¹Facultad de Ciencias Agropecuarias, ²Facultad de Ingeniería y Administración

Universidad Nacional de Colombia – Sede Palmira

RESUMEN

Cuando se trabaja con microorganismos, es necesario hacer un conteo, sobre las bacterias, para saber cuantas de ellas tenemos en un determinado cultivo igual que determinar su calidad para determinados usos.
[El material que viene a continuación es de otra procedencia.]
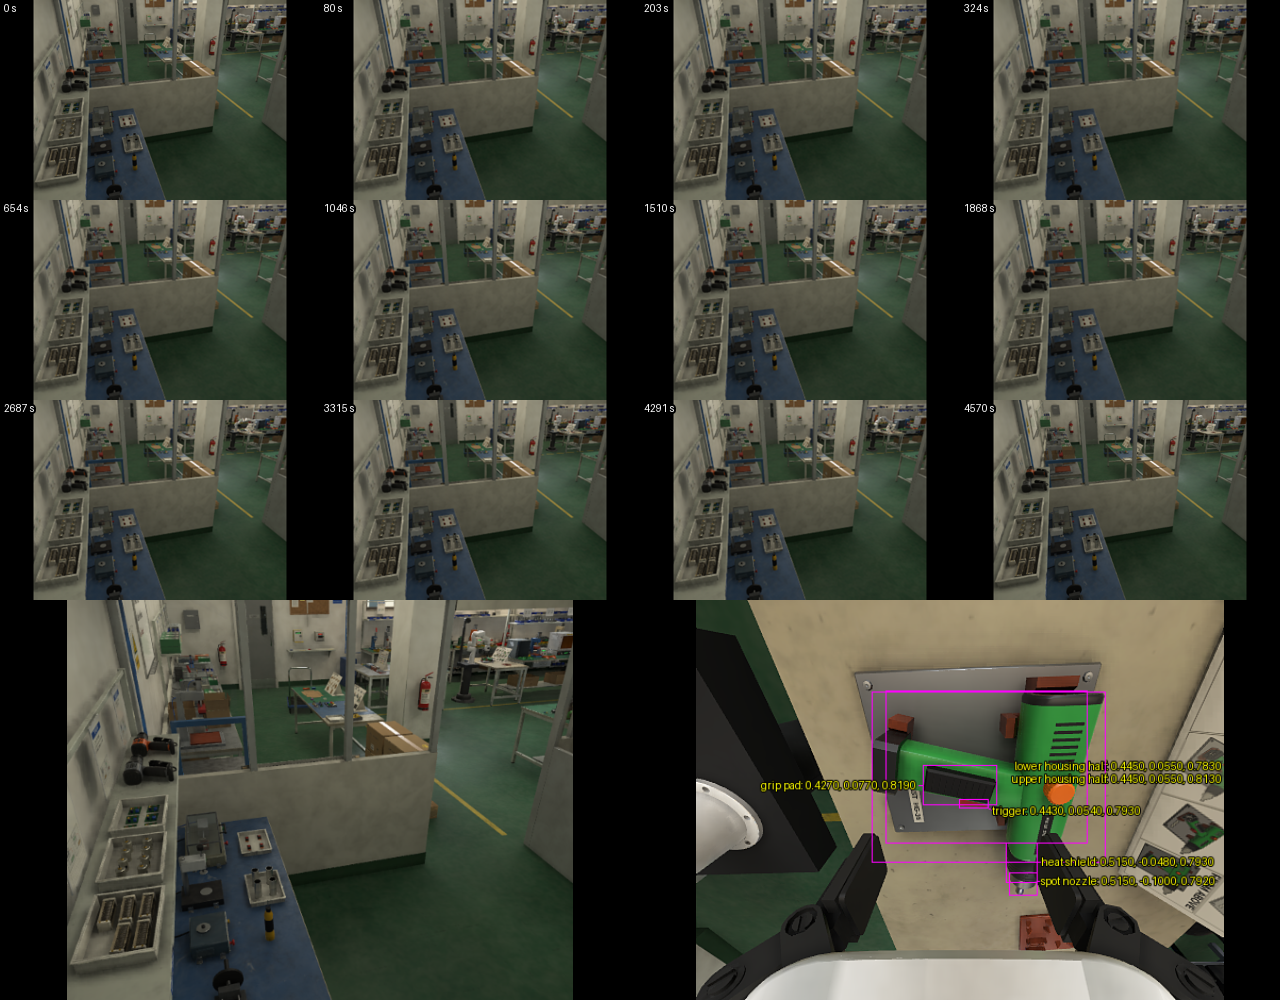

Para esto se han elaborado procedimientos que de alguna manera nos ayudan a conocer un numero aproximado, debido a que se tratan de organismos muy pequeños. Ciertos procedimientos se abarcan en este laboratorio los mas usados son los sembrados  superficiales, sembrados profundos, escala de Mcfarland, cámara de Neubauer. Estos procedimientos mencionados son de vital importancia en el area de microbiologia general  y serán de gran ayuda para lograr establecer cuantas bacterias u hongos hay en los cultivos que manejamos.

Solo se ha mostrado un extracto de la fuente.